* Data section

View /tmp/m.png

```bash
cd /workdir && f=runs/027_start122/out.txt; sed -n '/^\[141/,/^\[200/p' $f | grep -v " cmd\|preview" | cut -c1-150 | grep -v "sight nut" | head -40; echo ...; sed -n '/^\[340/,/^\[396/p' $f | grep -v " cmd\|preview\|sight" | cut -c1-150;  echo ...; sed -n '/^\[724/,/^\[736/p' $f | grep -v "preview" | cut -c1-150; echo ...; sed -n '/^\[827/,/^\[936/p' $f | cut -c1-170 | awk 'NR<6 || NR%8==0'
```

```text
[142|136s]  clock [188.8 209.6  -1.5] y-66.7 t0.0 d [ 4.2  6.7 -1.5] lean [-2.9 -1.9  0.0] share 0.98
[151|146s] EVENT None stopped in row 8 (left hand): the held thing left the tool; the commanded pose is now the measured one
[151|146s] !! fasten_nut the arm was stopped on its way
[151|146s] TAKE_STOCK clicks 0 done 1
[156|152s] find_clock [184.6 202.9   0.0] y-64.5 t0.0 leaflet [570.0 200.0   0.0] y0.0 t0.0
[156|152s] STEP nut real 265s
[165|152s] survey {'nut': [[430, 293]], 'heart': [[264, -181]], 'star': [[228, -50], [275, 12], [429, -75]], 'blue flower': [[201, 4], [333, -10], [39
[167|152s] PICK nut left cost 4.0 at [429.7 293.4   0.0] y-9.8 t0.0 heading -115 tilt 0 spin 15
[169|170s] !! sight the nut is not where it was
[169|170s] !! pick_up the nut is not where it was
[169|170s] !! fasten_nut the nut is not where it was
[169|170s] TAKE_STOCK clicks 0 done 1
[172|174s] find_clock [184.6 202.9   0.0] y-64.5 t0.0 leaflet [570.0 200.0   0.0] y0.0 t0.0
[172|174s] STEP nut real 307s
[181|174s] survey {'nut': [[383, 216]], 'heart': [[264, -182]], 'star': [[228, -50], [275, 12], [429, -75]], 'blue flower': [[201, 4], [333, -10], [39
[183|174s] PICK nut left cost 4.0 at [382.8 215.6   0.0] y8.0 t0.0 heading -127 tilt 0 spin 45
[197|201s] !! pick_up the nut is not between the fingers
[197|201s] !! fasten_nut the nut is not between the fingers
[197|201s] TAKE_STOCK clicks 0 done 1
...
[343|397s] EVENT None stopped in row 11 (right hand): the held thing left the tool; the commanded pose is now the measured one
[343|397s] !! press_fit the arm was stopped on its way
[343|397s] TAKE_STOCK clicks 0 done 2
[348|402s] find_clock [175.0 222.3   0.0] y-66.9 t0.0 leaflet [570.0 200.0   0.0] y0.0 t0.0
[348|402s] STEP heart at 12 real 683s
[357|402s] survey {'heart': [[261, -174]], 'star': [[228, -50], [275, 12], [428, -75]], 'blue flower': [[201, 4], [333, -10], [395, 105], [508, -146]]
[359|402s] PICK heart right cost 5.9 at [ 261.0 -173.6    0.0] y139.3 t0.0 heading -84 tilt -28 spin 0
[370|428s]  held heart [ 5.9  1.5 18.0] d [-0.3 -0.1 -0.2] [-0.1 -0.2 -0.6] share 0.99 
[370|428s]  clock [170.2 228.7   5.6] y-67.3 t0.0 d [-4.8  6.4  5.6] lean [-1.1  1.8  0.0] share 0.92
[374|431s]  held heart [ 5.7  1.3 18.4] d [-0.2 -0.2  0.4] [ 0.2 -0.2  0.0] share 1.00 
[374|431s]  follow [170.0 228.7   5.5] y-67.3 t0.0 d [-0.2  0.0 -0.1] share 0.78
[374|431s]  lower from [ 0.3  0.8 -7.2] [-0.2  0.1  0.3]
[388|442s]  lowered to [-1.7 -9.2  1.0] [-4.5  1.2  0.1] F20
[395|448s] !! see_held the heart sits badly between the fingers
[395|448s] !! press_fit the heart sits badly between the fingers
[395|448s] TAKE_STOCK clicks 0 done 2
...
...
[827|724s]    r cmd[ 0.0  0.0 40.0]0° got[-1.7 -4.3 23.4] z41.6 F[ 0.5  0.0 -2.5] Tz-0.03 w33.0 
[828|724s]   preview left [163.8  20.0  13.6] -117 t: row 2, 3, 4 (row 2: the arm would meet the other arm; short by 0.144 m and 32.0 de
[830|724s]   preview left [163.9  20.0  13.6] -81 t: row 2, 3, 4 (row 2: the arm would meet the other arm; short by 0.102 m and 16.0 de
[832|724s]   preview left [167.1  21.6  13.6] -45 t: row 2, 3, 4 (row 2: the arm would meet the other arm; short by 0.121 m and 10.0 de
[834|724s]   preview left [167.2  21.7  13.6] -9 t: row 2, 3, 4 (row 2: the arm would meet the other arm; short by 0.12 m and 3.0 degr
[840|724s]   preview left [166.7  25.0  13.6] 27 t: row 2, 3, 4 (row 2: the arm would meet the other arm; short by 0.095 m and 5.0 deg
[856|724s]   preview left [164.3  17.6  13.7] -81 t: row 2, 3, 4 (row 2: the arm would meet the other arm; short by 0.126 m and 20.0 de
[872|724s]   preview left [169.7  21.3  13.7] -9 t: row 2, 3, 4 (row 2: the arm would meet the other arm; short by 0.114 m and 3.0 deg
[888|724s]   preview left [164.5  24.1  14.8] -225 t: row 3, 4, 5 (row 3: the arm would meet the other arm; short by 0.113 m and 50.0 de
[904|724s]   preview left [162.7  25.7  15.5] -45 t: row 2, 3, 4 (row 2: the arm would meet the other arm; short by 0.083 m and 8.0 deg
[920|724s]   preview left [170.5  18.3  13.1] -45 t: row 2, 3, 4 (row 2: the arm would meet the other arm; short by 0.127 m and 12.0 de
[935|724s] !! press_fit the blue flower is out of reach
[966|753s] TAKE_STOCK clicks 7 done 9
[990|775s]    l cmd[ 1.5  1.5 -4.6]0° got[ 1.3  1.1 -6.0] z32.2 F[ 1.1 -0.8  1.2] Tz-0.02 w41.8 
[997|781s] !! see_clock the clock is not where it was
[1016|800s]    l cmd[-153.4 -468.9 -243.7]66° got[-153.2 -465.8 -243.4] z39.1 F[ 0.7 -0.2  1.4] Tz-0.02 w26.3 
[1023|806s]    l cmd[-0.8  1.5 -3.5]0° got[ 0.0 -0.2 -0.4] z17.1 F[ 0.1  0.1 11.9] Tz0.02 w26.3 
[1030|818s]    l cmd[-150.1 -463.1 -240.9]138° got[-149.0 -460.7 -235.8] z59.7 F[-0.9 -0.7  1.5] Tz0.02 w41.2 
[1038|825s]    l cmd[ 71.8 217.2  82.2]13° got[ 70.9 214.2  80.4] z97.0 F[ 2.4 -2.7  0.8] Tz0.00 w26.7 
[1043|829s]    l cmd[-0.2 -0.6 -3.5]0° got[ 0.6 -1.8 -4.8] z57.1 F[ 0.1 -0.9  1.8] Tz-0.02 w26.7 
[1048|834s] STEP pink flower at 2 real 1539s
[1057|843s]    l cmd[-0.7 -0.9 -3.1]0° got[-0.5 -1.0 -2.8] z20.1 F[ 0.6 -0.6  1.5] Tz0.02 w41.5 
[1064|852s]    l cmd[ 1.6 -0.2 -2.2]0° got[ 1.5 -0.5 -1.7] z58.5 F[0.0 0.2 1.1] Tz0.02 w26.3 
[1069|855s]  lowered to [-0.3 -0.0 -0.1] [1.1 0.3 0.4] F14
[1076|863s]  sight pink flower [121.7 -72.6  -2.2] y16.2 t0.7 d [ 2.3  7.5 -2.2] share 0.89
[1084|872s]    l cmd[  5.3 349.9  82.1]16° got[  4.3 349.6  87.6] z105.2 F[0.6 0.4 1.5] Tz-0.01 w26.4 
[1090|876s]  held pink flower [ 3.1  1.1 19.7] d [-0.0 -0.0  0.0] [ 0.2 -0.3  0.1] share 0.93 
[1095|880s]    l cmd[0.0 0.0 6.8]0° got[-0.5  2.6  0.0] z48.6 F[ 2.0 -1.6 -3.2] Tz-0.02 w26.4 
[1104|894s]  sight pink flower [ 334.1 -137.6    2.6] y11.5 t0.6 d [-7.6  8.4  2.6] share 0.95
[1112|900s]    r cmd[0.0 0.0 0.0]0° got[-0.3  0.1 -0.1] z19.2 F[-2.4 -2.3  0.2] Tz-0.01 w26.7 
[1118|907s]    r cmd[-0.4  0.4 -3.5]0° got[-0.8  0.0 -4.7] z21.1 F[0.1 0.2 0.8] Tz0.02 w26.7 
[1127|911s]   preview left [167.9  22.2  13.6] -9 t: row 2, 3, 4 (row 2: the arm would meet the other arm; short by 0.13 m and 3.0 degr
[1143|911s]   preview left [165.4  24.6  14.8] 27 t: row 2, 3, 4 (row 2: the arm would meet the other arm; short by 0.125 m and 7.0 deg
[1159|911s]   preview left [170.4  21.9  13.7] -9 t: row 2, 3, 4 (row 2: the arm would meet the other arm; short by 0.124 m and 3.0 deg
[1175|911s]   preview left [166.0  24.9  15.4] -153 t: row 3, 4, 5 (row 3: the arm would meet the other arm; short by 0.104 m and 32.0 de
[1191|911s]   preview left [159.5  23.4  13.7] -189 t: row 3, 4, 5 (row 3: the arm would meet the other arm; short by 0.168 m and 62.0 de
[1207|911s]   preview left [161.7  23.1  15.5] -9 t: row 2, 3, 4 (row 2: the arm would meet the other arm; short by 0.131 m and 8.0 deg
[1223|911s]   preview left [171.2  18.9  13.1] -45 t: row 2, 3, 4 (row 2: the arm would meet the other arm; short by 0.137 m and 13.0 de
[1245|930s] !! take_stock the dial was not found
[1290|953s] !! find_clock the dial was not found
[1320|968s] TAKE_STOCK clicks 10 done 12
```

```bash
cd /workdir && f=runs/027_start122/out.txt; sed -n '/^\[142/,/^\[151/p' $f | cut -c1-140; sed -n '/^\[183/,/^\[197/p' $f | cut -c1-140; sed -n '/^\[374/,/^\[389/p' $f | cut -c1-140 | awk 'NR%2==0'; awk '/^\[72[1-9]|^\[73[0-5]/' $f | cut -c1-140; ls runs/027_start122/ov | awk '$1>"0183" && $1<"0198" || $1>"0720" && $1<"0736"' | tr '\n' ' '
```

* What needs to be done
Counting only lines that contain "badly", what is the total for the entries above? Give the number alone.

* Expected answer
2